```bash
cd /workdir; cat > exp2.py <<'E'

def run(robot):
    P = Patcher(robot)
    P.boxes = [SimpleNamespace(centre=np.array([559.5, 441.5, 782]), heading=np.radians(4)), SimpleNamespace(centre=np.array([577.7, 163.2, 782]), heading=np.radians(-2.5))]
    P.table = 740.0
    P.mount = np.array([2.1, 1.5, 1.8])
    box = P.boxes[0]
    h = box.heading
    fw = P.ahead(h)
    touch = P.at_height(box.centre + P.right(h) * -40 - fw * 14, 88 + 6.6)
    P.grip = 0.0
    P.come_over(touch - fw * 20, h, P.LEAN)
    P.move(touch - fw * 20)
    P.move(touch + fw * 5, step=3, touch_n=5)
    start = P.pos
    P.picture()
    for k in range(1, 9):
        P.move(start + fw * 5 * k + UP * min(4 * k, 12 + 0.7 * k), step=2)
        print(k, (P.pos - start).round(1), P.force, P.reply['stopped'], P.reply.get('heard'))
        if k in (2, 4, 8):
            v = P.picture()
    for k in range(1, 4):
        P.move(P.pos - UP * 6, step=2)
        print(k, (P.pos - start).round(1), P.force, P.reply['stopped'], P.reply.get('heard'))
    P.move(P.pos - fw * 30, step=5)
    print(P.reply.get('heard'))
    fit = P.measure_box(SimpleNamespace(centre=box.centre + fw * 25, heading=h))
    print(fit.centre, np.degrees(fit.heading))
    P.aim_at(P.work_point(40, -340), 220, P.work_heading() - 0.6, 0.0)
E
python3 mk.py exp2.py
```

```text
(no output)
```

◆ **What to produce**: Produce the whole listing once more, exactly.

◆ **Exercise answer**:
```bash
cd /workdir; cat > exp2.py <<'E'

def run(robot):
    P = Patcher(robot)
    P.boxes = [SimpleNamespace(centre=np.array([559.5, 441.5, 782]), heading=np.radians(4)), SimpleNamespace(centre=np.array([577.7, 163.2, 782]), heading=np.radians(-2.5))]
    P.table = 740.0
    P.mount = np.array([2.1, 1.5, 1.8])
    box = P.boxes[0]
    h = box.heading
    fw = P.ahead(h)
    touch = P.at_height(box.centre + P.right(h) * -40 - fw * 14, 88 + 6.6)
    P.grip = 0.0
    P.come_over(touch - fw * 20, h, P.LEAN)
    P.move(touch - fw * 20)
    P.move(touch + fw * 5, step=3, touch_n=5)
    start = P.pos
    P.picture()
    for k in range(1, 9):
        P.move(start + fw * 5 * k + UP * min(4 * k, 12 + 0.7 * k), step=2)
        print(k, (P.pos - start).round(1), P.force, P.reply['stopped'], P.reply.get('heard'))
        if k in (2, 4, 8):
            v = P.picture()
    for k in range(1, 4):
        P.move(P.pos - UP * 6, step=2)
        print(k, (P.pos - start).round(1), P.force, P.reply['stopped'], P.reply.get('heard'))
    P.move(P.pos - fw * 30, step=5)
    print(P.reply.get('heard'))
    fit = P.measure_box(SimpleNamespace(centre=box.centre + fw * 25, heading=h))
    print(fit.centre, np.degrees(fit.heading))
    P.aim_at(P.work_point(40, -340), 220, P.work_heading() - 0.6, 0.0)
E
python3 mk.py exp2.py
```

```text
(no output)
```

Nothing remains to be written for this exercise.